Figure 6.. Species-Specific RIPK3 RHIM domain determines the requirement of RIPK1 in HSV-1(ICP6mut)-triggered ZBP1-dependent necroptosis.

(A) Alignment of RHIM sequences from human RIPK3 (hRIPK3) and mouse RIPK3 (mRIPK3). Several variable residues between hRIPK3 and mRIPK3 analyzed below were highlighted. The alignment was performed using ClustalW2 online software. (B) Structural comparison between mZBP1-mRIPK3 and hZBP1-hRIPK3 complexes. mZBP1 was colored in yellow, mRIPK3 in light green, hZBP1 in orange, and hRIPK3 in dark green. Hydrogen bonds were indicated by gray dotted lines. (C) Multiple sequence alignment of RIPK3 protein sequences from Primate and Rodent species. The conservative RHIM core amino acids were highlighted with a star (*). The variable residues in (A) were highlighted with a red box. (D) Phylogenetic tree of RIPK3 proteins by MEGA11. RIPK3 protein sequences from Primate and Rodent species were retrieved from GeneBank. The evolutionary history was inferred using the Maximum Likelihood method. All sequences from Primates were highlighted with Blue, and all sequences from Rodents were highlighted with Red. (E) Schematic of hRIPK3, mRIPK3, and chimeric hRIPK3 construct-hRIPK3_{mRIPK3_RHIM}. (F) Cell death kinetics of HT29-hZBP1 (RIPK3 KO) cells reconstituted with hRIPK3, and hRIPK3_{mRIPK3_RHIM} pretreated with DMSO or R1-ICR-3 (100 nM) for 5 hrs, followed by HSV-1(ICP6mut) infection. (G) Immunoblotting of HT29-hZBP1 (RIPK3 KO) cells reconstituted with hRIPK3, and hRIPK3_{mRIPK3_RHIM} pretreated with DMSO or R1-ICR-3 (100 nM) for 5 hrs, followed by HSV-1(ICP6mut) infection and subjected to immunoblotting with p-MLKL, MLKL, p-RIPK3, RIPK3, RIPK1, Flag (ZBP1), ICP0, and GAPDH antibodies. Results are representative of at least two independent experiments. Error bars represent mean ± SD.

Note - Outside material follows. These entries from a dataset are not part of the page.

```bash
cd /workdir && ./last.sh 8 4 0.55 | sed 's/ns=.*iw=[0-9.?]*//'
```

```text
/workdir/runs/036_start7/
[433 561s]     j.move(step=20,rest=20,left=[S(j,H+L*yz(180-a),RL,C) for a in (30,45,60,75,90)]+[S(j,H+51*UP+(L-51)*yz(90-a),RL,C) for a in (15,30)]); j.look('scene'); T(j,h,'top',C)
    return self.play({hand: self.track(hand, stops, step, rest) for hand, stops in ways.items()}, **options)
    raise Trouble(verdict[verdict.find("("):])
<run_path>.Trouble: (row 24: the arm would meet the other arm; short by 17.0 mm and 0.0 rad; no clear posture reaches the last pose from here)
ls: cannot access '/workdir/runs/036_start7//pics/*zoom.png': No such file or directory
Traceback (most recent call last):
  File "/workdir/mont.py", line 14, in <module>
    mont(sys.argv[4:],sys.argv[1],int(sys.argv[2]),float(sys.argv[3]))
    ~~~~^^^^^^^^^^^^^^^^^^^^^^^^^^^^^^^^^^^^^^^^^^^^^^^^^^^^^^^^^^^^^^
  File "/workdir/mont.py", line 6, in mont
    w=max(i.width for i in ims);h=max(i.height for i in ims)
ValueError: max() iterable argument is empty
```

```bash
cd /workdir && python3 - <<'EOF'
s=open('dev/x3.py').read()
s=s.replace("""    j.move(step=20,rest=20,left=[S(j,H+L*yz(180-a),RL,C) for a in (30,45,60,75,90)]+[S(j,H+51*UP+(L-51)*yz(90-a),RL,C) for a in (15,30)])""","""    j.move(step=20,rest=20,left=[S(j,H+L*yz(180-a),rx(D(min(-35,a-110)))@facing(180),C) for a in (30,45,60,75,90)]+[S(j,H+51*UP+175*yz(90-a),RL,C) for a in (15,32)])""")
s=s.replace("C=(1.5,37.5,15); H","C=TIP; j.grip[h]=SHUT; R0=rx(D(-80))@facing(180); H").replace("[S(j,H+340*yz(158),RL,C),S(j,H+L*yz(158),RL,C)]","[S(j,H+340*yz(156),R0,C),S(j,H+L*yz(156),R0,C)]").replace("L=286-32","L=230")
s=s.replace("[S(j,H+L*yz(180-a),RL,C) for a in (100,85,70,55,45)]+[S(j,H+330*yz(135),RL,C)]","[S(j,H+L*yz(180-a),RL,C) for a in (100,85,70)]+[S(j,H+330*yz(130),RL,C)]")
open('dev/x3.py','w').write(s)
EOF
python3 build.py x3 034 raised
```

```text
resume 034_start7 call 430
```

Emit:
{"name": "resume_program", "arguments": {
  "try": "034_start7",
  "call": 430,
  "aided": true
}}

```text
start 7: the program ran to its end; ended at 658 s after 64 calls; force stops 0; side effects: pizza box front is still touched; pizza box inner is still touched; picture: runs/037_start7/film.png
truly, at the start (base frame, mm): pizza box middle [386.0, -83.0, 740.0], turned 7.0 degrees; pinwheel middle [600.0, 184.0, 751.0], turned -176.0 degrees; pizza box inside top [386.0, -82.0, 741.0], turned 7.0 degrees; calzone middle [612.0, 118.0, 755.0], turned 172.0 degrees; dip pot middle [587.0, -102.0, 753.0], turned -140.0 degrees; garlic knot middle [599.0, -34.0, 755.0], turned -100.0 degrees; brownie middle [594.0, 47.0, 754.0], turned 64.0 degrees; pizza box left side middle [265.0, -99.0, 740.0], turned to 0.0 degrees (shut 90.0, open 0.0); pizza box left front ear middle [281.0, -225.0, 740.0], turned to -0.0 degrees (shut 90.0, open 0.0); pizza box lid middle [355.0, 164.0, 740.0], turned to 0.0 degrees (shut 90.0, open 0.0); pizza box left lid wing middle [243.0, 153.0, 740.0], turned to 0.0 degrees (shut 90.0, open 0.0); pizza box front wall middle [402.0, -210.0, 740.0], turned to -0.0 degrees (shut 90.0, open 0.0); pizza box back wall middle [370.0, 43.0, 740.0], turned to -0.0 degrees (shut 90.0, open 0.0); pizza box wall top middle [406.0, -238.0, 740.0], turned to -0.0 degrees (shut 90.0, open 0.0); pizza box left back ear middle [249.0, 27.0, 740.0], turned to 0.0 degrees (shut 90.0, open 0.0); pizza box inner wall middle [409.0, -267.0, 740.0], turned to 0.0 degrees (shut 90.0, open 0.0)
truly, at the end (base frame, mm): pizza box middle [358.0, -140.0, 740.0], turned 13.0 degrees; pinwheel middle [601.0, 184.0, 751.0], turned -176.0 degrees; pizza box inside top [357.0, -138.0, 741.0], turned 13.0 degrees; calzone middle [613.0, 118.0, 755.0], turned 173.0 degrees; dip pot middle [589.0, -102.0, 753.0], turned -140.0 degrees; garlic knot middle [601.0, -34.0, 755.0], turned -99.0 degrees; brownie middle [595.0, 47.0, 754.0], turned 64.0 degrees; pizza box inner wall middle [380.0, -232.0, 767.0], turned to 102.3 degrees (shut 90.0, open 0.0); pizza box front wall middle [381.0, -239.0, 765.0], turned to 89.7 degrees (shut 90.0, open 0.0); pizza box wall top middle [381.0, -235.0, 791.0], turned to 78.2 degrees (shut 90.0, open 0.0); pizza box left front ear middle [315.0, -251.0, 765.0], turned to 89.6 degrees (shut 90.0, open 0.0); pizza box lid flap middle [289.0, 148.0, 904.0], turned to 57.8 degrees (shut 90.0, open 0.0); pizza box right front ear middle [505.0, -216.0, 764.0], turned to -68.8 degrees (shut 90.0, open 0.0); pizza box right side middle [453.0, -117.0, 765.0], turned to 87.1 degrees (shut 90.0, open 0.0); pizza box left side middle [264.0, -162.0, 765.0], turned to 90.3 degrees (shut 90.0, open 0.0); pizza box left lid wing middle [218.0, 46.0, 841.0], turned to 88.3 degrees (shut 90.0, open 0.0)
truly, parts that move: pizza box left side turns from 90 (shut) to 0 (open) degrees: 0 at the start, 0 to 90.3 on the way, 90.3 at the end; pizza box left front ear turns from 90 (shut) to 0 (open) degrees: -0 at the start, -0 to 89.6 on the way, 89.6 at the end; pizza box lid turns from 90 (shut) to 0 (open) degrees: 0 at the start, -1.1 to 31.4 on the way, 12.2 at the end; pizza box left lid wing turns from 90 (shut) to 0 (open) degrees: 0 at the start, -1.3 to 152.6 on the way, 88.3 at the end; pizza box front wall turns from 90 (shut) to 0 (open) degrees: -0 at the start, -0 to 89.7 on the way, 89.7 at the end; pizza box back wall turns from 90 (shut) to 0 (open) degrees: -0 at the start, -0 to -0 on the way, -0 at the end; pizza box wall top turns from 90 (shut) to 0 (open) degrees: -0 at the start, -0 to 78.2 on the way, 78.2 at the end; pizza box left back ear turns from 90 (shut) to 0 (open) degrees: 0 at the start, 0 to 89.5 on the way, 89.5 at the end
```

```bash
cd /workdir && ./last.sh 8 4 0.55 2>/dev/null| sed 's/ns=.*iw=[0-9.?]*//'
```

Figure 7.. RIPK1 facilitates the formation of a ZBP1-RIPK3 amyloid structure in human cells.

(A) Thioflavin T (ThT) binding assay of endogenous ZBP1-containing complexes from HSV-1(ICP6mut) infected HT29-hZBP1 and HT29-hZBP1 (RIPK1 KO) cells. (B) HT29-hZBP1 (RIPK3 KO) cells transduced with human RIPK3 (hRIPK3) were either mock or HSV-1(ICP6mut) infection for 10 hrs, with or without R1-ICR-3 (100 nM). Cells were harvested and subjected to immunoprecipitation. ZBP1 complexes isolated by immunoprecipitation were lysed in regular lysis buffer or buffer containing 4M urea. (C) MEF-mZBP1 cells were either mock or HSV-1(ICP6mut) infection for 10 hrs, with or without R1-ICR-3 (1 μM). Cells were harvested and subjected to immunoprecipitation. ZBP1 complexes isolated by immunoprecipitation were lysed in regular lysis buffer or buffer containing 4M urea. (D) HT29-hZBP1 (RIPK3 KO) cells reconstituted with mouse RIPK3 (mRIPK3) were either mock or HSV-1(ICP6mut) infection for 10 hrs, with or without R1-ICR-3 (100 nM). Cells were harvested and subjected to immunoprecipitation. ZBP1 complexes isolated by immunoprecipitation were lysed in regular lysis buffer or buffer containing 4M urea. (E) Schematic model of the proposed ZBP1-driven necroptosis in both human and mouse cells during HSV-1 (ICP6mut) infection. Results are representative of at least two independent experiments. Error bars represent mean ± SD.